Plan THD : Emmanuel Macron menace les opérateurs d’une double sanction en cas de manquement aux objectifs

Plan THD :  Emmanuel Macron menace les opérateurs d’une double sanction en cas de manquement aux objectifs

La fracture numérique est au coeur des débats en ce palpitant congrès des maires. Si Julien Denormandie est intervenu sans faire dans la demi-mesure en début de semaine au sujet de l’accélération exigée par le gouvernement sur le plan THD, Emmanuel Macron s’est montré hier tout aussi catégorique en annonçant la couleur.

De but en blanc, « les engagements conclus d’ici la fin de l’année avec les opérateurs seront contraignants, traduits de manière législative et donneront lieu à des sanctions pécuniaires et à la possibilité de l’Etat de se substituer aux opérateurs qui ne joueront pas le jeu», a asséné hier le Président de la République. Le ton est donné.

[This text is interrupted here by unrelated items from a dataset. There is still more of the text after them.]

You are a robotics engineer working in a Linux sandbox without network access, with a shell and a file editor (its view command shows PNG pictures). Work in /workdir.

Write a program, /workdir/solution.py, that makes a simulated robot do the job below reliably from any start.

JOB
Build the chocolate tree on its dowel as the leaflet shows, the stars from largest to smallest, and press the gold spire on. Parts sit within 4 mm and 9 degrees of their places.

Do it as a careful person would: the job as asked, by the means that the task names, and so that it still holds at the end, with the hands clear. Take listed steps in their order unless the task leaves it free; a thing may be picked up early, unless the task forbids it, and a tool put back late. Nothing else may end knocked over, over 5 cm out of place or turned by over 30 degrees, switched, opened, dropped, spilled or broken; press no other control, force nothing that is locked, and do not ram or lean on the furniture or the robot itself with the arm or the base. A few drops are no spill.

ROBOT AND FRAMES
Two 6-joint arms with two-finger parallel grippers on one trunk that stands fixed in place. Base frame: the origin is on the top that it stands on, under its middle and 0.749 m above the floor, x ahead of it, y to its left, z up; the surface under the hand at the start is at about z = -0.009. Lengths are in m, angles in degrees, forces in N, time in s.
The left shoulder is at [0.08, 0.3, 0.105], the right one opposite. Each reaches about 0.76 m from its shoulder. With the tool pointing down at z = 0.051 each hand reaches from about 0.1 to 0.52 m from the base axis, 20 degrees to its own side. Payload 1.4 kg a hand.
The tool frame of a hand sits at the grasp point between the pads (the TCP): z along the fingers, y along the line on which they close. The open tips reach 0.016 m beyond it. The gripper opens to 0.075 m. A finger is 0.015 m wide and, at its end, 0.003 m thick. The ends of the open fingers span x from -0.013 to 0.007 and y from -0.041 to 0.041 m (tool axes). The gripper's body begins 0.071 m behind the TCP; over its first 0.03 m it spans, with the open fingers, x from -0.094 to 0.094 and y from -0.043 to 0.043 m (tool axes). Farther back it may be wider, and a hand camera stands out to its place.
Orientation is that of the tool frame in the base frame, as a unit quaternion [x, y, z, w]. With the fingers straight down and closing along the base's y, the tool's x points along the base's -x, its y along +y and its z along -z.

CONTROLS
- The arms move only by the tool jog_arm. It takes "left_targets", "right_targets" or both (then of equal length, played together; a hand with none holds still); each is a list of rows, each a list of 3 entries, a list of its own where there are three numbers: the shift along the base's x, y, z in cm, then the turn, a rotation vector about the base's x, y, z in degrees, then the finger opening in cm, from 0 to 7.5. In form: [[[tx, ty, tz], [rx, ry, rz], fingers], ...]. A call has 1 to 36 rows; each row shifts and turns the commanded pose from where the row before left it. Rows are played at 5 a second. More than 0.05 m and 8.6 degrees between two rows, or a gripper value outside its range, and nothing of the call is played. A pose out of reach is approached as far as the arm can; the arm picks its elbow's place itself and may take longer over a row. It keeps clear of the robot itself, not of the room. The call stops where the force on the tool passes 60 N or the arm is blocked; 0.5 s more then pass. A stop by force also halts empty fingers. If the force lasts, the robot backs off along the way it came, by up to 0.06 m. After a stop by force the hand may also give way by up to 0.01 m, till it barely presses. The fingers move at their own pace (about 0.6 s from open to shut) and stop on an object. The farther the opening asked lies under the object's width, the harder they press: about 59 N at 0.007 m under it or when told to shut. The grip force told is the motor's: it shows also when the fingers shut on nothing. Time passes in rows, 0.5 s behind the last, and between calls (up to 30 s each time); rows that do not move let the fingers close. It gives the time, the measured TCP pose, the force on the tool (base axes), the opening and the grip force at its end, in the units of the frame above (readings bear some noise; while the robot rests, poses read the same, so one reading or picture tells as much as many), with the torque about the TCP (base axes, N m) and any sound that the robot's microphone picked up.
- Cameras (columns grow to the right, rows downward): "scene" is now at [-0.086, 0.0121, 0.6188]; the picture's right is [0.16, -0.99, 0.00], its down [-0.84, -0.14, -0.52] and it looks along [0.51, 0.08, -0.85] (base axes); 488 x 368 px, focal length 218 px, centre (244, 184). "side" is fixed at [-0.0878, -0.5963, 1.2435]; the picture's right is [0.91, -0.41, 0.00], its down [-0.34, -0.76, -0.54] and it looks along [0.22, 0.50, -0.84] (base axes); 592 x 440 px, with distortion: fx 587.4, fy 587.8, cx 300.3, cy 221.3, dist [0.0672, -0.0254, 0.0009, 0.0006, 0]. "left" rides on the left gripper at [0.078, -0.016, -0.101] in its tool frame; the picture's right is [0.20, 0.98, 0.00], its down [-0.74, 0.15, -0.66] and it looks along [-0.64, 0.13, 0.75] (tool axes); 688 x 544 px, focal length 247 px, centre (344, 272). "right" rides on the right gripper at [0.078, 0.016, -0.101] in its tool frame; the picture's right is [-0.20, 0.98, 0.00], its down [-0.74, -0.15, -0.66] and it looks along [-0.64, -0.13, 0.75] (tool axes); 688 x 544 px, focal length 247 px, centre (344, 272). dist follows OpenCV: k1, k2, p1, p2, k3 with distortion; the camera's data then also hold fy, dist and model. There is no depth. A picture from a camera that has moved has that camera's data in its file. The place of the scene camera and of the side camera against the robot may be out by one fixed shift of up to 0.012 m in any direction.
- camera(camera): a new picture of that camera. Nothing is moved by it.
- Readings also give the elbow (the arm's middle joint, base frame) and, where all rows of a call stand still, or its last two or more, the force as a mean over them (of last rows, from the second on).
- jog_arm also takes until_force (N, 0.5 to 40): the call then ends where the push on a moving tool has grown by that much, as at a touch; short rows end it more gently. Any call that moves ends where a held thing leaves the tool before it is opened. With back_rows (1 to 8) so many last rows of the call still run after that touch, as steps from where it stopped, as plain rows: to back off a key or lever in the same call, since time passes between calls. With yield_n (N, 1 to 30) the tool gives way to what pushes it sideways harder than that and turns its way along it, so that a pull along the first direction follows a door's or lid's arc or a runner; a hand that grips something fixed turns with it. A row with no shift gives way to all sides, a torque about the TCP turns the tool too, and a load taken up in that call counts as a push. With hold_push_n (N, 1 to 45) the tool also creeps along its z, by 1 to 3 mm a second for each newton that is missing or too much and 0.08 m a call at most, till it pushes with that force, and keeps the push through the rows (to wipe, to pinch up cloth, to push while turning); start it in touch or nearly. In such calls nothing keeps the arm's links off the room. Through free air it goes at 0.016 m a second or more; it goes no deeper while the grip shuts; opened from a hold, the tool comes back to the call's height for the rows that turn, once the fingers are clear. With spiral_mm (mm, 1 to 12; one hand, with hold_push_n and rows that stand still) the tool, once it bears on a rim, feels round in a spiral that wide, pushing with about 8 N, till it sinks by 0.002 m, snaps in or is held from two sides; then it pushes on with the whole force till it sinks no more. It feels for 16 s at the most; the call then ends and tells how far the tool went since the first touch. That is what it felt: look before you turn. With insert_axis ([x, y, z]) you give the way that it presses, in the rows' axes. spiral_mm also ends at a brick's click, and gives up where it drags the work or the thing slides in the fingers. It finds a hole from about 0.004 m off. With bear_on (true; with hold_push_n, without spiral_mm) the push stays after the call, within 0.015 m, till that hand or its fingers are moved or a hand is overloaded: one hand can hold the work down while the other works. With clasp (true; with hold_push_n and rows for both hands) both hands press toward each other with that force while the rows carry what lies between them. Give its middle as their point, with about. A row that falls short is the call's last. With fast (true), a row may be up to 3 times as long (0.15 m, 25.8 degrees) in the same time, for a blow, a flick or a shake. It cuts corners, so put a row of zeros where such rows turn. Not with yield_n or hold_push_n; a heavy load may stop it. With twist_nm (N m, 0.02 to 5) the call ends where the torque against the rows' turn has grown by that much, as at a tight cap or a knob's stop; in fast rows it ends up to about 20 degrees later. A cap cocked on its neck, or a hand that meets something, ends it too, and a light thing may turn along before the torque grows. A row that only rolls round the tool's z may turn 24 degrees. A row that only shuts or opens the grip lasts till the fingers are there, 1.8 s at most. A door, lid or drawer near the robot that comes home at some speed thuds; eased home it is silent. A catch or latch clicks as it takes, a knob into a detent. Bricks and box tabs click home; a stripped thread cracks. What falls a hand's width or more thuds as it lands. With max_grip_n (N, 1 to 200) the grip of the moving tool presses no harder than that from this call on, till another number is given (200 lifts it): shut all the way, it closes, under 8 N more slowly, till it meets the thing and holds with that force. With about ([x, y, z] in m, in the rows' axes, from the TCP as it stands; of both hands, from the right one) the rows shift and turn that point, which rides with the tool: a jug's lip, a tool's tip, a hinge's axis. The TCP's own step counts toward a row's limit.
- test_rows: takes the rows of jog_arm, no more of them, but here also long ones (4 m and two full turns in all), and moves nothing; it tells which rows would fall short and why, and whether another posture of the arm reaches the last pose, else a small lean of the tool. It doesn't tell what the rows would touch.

Sur la même ligne, Julien Denormandie, secrétaire d’Etat à la Cohésion des Territoires, avait rappelé les objectifs de l’Etat en répondant aux maires sur l’accélération du déploiement du plan THD il y a deux jours. “La feuille de route est claire : du bon débit pour tous en 2020, du très haut débit en 2022. Et nous devons préparer la société du gigabit, l’Union européenne ayant fixé un objectif à atteindre pour 2025”.

Pour y arriver, il faut plus d’investissements, des déploiements plus rapides et plus de transparence. Cette accélération, a t-il prévenu, va faire mal aux opérateurs : “nous n’y arriverons pas si nous ne nous faisons pas un peu mal. Et il faut que vous, opérateurs, ayez mal. Car investir plus, c’est mettre plus d’argent encore. Aller plus vite, c’est forcément douloureux”. Des "objectifs fermes, contractuels et opposables" seront pris et suivis de sanctions en cas de manquements.

Sur le mobile, l’Etat souhaite une meilleure couverture et surtout une meilleure perception sur le terrain. Afin de proposer une solution équilibrée, l’Arcep est actuellement en discussion avec Orange, Free, Bouygues et SFR, l’idée serait « de faire baisser certaines redevances sur les fréquences aujourd’hui payées par les opérateurs » en échange d’un gros effort sur les investissements pour une meilleure couverture mobile par le biais de la construction de milliers de sites notamment en zones isolées. Le gouvernement décidera ou non d’aller dans ce sens.

Enfin, l’intention de l’Etat de se substituer aux opérateurs si ceux-ni ne remplissent pas leurs futurs engagements, est une nouvelle fois remis sur la table, cette fois de manière on ne peut plus officielle par Emmanuel Macron. Son secrétaire d’Etat au numérique, Mounir Mahjoubi avait d’ailleurs évoqué cette possibilité le 15 novembre dernier, prévenant que "si les opérateurs ne sont pas capables de le faire, l’Etat prendra ses responsabilités. On a toujours été capable quand il était nécessaire d’équiper le pays, d’équiper pays. Les gens ne pourront pas continuer à vivre dans ces espaces s’ils ne sont pas connectés. Et ça c’est la ruine de nos territoires, la ruine de la France."